Lucky seven: Snoqualmie family rescues flood-stranded goldfish
Published 3:55 pm Tuesday, January 27, 2015
This is a fish story, but not about the ones that got away. In this tale, the fish come back home, and are all living happily ever after, thanks to an observant neighbor.
Jesse Herrin of Snoqualmie is the hero of our story, rescuing seven large goldfish stranded in his back yard by the rapid rise and fall of the Snoqualmie River Jan. 6.
It all started when the river overflowed its banks Jan. 6, rolling through the back yards of the Southeast Park Street neighborhood, and making the fishes’ pond a whole lot bigger.

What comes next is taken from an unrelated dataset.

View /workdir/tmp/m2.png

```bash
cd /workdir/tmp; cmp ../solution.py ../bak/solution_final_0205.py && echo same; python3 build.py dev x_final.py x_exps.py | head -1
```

The fish, pets of Rick and Maureen Irey, just swam into Herrin’s back yard, where the slowly receding water left them stranded by Tuesday night.
“When I left (for work) Wednesday morning, there was no water in the yard,” Herrin told his wife, Diana Fender, as the two recounted the story for the Record last week.
When he came back a few hours later, to care for their daughter Viviane who was ill, the yard was dry enough that he decided to start cleaning up.
The flood had left behind a fine layer of silt, and had scattered clutter throughout the yard, he said, so he just started picking up toys.
He noticed a bright fish in the grass, he said. “I thought it was a toy… it was just bright gold, and the sun was out,” he said. Then he picked it up.
“I knew for sure that it was someone’s goldfish,” he said.
The fish didn’t look good, but he decided to put it in water anyway, a large outdoor water table in the yard. He was pleasantly surprised to see that the fish got more lively, but then went back to his cleanup job.
“I came across another one, and then near it was another one,” he said. “They did not look like they were going to make it.”
Herrin guessed they’d been out of the water about eight hours by then.
Into the water table they went, though, and when he saw them perk up, too, he decided to do an actual search for the fish. After a sweep of his yard, he’d found six, all of them starting to revive in the water. He spotted another one in a neighbor’s yard, and rescued that, too.
When he couldn’t find any more fish, it was time to find their owner.
“My contribution to this story was just to tell him that he had to find the owners, or else this story wouldn’t have a happy ending, it would have a sad one, with those fish getting eaten by a raccoon overnight,” Fender said.
They almost did, anyway, because Herrin and Viviane walked around their neighborhood, knocking on a few doors, showing their camera-phone pictures of the fish and asking everyone, including friends on social media, if they knew someone who owned a pond and might be missing some fish.
They’d started to think that the fish may have come from further away than their own neighborhood, and it was early evening by then.
“We were just about ready to stop looking,” Herrin said, when they talked to their next-door neighbor, who knew the Ireys, and knew they’d just gotten back from a vacation.
Maureen Irey was “ecstatic” when Herrin showed her the pictures of the fish.
“I couldn’t believe it when he showed up at the door!” she said.
They joked that Herrin found Nemo, but none of the fish have names. They are all special to Irey.
“I put in a pond three years ago, and bought 10 little fish,” she said. “Ten fish for a dollar…
“I bought the ones they sell for food. I said ‘we’re going to rescue 10 of them, at least.’”
The rescued fish flourished in her pond, and they reproduced there, too.
Irey said there were 15 goldfish in the pond before the flood, and she could find only four afterward, but she thinks there might be more, once the silt settles.
“They were all getting down in the mud,” she remembered, in the days before they left on their trip. “They must have known something was coming.”
As for the missing fish, Irey hopes they are in the river, or found their way to someone else’s pond.
Her own fish are now community pets; the Herrins are invited to stop over and see them any time.

The seven fish that Herrin found went into this water table, where they quickly revived.

Maureen Irey shows Jesse Herrin and his children to her goldfish pond. “How are the fish?” they always ask.

The Herrins back yard had about four feet of water flowing through, when the fish came to vist and got stuck in the yard by the receding water.